But, the media got want they wanted, a wave of anti-Catholicism that led to the burning and vandalisation of Churches all across Canada.
From The Media Report
It is yet another case of media hysteria getting ahead of the facts.
In May of 2021, media outlets around the world broadcast shocking news: Catholic-operated schools for indigenous children in Canada had years ago dumped hundreds of dead children into unmarked graves. Weeks later, the media then claimed that some "751 unmarked graves" had been found behind a single residential school.
The predicted frenzy ensued, with Canada's clownish publicity-seeking Prime Minister Justin Trudeau ordering the country's flags to be lowered to half-mast and initiating a "National Day for Truth and Reconciliation" as an acknowledgement of the Church's guilt. Outlets like the New York Times predictably trumpeted the news, and last February, CBS' 60 Minutes got in on the act with a long, condemnatory segment hosted by Anderson Cooper bludgeoning the Church. (The 60 Minutes segment was repeated just this past Sunday.)
So worked up by the media frenzy, people torched and vandalized dozens of Catholic churches across Canada, which the media tacitly acknowledged was justified.
And then the facts arrived
It was only several months later that scholars and journalists began to actually take note of some important facts: Not a single body had ever been exhumed from the so-called "unmarked graves." Not one. And neither was there any evidence of any unmarked graves to begin with.
Story after story had claimed that the use of so-called "ground-penetrating radar" had detected "abnormalities" in the soil below. And based only on these so-called "abnormalities" in the ground, the claims of "mass graves" was born. Of course these aberrations in the soil could have been anything, but it was enough "evidence" for the media launch another campaign of hate against the Church.

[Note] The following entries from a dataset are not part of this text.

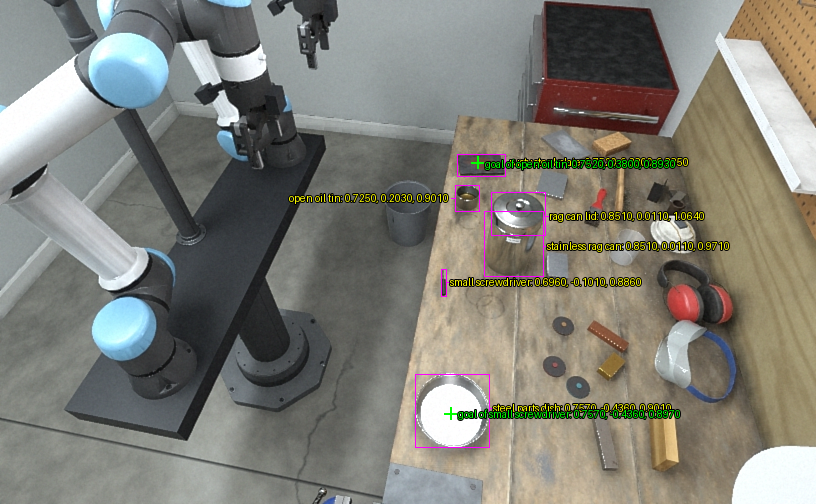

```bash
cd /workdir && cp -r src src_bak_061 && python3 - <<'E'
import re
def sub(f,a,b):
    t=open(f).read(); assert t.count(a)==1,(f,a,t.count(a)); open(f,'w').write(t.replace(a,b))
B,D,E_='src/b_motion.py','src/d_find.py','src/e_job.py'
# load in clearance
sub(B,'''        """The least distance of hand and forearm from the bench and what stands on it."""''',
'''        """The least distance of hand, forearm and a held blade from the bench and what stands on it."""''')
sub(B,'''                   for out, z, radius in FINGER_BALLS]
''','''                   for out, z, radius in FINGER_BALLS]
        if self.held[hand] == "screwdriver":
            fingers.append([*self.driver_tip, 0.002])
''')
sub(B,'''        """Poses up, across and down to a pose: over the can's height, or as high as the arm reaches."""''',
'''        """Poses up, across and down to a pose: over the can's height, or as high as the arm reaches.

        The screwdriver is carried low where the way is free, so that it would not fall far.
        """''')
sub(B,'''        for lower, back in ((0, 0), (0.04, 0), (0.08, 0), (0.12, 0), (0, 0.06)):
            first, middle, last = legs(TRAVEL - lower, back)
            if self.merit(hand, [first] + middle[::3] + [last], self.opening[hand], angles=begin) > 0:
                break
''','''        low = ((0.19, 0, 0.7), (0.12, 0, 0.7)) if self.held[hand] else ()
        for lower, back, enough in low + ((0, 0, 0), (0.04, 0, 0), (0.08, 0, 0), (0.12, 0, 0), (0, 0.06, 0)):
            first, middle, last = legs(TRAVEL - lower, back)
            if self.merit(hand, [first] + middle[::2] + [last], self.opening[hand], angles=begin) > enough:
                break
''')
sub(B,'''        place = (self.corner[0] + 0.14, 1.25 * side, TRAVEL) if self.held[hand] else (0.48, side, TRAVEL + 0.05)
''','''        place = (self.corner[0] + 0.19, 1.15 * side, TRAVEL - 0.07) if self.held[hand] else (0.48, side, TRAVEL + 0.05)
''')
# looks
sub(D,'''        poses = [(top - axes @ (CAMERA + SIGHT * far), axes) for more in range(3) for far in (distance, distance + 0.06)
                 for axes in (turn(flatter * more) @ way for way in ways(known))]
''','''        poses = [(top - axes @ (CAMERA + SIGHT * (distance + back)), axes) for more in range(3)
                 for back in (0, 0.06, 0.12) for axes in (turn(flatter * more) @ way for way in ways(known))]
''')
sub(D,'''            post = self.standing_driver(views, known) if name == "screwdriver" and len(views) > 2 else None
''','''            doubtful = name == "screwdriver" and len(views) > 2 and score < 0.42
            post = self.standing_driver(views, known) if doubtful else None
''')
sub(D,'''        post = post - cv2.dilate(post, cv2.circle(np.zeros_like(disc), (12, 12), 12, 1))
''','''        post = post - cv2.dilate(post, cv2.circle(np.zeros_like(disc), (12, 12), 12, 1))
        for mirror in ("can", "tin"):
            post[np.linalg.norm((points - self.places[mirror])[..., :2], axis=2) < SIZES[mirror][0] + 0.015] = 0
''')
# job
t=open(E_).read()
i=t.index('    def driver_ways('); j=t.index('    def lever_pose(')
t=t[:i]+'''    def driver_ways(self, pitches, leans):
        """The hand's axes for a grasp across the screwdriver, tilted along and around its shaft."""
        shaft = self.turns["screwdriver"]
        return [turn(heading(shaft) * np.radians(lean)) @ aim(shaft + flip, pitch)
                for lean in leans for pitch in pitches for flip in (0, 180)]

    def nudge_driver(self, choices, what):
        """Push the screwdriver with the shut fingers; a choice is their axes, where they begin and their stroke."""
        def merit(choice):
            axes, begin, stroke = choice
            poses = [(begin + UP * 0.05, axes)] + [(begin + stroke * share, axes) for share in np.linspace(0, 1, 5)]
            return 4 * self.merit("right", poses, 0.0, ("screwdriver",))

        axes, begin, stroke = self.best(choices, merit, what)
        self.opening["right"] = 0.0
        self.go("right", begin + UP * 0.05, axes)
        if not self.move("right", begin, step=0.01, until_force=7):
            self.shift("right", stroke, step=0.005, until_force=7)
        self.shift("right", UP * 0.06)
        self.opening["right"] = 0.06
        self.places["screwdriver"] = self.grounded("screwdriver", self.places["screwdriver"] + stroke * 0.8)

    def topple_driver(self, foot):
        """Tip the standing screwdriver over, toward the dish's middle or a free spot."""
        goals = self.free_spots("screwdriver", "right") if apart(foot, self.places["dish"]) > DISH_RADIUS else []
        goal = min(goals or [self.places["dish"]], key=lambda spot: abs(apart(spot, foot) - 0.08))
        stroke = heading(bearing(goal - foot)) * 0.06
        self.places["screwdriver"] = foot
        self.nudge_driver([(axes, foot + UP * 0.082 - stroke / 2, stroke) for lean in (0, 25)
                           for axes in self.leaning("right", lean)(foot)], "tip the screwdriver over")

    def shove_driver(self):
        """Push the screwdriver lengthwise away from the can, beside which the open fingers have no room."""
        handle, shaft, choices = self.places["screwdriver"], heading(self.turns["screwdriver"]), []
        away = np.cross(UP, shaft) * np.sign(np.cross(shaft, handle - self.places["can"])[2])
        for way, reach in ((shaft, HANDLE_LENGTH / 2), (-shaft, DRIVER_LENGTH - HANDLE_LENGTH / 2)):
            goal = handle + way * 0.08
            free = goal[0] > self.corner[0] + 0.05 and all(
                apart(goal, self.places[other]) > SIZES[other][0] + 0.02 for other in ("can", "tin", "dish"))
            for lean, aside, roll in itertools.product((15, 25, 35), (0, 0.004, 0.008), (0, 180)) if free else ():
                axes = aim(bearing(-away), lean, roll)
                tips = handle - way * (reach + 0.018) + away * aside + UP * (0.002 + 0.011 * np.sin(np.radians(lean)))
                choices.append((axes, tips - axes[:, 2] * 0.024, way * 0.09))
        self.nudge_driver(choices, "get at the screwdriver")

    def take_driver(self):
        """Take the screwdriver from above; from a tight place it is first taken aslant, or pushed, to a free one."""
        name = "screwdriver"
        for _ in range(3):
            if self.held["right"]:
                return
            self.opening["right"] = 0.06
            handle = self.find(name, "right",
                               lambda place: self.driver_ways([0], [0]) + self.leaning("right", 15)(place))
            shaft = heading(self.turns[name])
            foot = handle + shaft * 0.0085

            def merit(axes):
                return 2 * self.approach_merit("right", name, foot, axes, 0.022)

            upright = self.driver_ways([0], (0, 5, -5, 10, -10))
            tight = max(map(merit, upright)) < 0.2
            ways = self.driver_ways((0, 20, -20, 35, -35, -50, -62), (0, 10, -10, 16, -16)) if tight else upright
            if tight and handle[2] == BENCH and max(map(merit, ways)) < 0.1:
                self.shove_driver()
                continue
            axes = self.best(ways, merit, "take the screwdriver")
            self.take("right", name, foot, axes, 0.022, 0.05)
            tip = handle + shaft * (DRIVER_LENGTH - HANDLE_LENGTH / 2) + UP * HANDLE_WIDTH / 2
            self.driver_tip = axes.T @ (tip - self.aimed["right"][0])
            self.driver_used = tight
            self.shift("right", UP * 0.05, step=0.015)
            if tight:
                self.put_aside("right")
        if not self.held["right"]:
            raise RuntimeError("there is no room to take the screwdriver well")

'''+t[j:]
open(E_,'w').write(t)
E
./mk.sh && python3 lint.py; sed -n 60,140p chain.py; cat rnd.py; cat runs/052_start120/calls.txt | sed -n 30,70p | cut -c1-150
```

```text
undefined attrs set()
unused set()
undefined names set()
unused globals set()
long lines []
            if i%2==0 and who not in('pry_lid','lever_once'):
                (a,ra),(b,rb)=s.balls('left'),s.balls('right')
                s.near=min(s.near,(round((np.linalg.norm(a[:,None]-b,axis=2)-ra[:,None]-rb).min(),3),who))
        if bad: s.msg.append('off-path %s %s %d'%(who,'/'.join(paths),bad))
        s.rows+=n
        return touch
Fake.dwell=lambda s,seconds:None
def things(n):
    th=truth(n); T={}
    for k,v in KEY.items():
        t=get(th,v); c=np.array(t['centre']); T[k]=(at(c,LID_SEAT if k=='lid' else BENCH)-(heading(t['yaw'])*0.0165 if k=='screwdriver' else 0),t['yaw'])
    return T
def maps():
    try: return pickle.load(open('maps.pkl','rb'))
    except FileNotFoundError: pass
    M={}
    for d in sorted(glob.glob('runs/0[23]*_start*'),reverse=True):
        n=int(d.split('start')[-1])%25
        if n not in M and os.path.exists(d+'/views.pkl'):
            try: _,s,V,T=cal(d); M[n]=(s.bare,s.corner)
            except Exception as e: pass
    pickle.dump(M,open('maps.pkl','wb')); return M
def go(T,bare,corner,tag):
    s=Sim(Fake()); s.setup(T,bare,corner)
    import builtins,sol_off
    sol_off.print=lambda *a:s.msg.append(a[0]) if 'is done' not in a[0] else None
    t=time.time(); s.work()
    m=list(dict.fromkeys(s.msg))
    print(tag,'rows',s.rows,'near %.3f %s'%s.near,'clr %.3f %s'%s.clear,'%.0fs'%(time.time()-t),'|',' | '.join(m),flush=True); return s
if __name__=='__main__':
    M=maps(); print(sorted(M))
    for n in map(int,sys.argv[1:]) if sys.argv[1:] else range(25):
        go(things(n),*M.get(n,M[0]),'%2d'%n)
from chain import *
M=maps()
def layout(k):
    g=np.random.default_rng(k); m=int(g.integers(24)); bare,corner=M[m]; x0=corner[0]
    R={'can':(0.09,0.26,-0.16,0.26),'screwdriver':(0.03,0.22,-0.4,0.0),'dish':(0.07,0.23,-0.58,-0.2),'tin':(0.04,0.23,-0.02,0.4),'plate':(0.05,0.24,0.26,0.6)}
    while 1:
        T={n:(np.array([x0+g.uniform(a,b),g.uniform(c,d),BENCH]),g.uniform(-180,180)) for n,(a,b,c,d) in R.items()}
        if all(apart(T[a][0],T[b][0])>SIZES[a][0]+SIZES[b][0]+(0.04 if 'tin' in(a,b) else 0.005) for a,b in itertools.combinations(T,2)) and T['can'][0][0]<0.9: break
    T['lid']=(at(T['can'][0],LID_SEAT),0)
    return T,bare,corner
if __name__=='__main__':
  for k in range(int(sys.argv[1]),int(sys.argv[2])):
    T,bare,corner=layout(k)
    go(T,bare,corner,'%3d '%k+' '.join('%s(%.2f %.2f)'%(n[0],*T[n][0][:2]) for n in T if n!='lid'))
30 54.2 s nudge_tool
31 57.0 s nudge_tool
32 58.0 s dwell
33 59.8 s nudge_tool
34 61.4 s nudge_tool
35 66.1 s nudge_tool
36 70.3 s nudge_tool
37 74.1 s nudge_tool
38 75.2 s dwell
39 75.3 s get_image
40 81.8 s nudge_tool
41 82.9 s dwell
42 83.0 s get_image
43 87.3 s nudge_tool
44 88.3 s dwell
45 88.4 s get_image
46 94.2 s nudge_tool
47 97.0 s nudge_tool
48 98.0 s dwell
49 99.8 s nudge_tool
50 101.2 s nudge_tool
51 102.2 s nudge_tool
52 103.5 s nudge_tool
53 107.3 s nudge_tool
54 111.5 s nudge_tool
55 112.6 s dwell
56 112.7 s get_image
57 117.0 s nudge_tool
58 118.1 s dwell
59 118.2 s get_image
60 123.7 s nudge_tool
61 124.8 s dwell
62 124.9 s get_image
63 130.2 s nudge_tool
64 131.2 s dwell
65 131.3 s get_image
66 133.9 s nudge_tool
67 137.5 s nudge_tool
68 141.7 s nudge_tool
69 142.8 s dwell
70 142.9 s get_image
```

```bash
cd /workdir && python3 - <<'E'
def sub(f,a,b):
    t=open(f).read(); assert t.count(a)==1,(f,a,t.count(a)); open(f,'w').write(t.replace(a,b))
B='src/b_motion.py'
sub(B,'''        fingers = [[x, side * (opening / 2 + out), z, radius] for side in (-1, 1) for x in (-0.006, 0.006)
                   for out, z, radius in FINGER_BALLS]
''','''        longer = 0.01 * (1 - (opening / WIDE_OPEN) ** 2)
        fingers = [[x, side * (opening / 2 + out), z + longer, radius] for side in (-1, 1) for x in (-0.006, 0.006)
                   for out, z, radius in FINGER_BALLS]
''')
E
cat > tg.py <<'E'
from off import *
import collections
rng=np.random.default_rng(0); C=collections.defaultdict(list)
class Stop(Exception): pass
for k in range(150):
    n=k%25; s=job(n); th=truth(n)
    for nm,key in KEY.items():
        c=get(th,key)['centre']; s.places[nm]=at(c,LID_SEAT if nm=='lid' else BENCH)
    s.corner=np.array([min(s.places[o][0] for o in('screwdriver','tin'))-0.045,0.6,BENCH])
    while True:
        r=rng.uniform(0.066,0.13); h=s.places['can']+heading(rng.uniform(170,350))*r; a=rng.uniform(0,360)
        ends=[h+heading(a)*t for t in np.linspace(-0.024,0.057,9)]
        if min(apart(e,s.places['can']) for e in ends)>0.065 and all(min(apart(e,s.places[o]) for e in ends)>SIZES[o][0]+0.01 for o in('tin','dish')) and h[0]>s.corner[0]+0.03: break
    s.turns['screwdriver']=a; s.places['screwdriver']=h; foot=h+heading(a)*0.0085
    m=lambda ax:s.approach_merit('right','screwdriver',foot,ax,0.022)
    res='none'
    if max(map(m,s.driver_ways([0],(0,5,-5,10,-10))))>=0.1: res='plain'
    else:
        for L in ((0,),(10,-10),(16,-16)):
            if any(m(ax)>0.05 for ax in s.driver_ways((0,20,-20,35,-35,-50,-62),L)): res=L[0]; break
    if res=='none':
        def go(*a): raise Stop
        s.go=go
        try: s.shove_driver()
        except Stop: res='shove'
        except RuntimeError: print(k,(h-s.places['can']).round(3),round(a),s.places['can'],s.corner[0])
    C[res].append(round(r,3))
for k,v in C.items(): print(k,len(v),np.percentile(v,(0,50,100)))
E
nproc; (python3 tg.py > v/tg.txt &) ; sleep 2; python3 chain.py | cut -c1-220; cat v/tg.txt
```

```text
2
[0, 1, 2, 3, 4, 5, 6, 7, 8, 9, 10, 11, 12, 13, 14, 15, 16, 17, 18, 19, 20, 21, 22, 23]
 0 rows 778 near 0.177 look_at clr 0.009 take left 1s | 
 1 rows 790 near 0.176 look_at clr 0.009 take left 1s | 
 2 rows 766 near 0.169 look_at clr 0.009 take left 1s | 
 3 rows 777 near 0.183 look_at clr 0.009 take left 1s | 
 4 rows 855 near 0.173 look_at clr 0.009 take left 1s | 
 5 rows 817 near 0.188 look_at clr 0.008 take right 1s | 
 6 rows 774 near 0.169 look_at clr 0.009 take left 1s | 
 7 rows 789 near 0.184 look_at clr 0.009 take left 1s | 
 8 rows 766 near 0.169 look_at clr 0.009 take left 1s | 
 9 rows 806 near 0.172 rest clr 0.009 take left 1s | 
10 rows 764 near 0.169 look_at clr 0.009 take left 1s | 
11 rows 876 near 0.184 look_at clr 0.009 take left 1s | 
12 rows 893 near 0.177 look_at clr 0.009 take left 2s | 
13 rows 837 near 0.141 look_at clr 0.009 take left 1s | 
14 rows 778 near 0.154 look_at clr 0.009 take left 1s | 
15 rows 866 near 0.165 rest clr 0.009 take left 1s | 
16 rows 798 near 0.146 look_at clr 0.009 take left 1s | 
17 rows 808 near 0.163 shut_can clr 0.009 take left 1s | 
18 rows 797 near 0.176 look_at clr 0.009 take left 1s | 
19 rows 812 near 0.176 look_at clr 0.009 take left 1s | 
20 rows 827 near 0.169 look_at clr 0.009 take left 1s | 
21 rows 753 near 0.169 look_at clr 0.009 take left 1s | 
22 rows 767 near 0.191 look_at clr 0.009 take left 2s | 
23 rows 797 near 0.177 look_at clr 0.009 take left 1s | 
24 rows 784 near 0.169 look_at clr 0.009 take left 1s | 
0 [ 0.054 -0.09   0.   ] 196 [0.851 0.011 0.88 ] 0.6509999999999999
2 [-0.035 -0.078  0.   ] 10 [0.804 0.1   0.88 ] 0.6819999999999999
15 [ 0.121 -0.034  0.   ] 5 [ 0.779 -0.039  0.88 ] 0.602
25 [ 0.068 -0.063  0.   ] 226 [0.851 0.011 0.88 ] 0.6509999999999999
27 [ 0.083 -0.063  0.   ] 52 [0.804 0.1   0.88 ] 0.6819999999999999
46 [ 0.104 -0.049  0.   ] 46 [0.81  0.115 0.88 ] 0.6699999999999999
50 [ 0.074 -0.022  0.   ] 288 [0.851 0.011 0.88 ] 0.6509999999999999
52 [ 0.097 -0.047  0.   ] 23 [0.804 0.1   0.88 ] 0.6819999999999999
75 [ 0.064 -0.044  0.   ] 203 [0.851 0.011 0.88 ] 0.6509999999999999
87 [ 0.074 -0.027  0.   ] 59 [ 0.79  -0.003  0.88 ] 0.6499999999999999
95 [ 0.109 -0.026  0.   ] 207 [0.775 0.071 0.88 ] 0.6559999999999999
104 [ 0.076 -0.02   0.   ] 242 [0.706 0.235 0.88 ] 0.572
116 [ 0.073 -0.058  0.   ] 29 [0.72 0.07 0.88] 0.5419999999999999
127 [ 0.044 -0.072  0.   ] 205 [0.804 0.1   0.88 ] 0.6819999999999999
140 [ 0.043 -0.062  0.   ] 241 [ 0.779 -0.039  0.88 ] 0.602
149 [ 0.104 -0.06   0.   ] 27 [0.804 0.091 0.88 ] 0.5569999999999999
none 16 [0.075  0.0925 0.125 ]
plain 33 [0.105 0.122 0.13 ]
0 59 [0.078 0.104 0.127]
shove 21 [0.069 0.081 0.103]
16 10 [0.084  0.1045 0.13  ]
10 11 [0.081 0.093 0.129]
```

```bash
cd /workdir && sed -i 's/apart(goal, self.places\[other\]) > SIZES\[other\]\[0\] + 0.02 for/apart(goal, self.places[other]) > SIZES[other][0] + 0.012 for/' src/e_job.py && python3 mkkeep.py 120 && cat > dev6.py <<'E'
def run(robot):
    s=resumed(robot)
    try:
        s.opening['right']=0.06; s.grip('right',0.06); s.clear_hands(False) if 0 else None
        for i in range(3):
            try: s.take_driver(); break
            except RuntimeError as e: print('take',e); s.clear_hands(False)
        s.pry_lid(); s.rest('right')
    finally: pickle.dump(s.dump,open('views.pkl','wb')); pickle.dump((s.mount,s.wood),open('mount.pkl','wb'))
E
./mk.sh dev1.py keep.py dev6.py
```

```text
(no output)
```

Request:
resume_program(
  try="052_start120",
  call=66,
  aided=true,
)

It seems that John Daniel Davidson at The Federalist was the first journalist to report what scholars began to discover:
"Professor Jacques Rouillard, professor emeritus in the Department of History at the Université de Montréal, recently published a detailed essay in The Dorchester Review on what has been found at this and similar sites – and what hasn't. There is no evidence, writes Rouilliard, in any of the historical records kept by the government, that deaths of indigenous children at these schools were ever covered up, or that any corpses were ever deposited in mass, unmarked graves which were kept secret, and parents of the children were never informed, as tribal groups repeatedly charged and the media dutifully repeated last summer."
A 'pernicious lie' into the wind
Davidson concluded, "In a healthy society, this would be a scandal. A story that grabbed headlines for a week and inspired arson attacks that destroyed dozens of churches in Canada turns out to be based on flimsy, unexamined evidence at best, and an outright, pernicious lie at worst."
Unfortunately, we no longer live in a healthy society, and the media will surely never fully correct the record. Long ago, it seems the media abandoned any regard for the truth to the detriment of us all.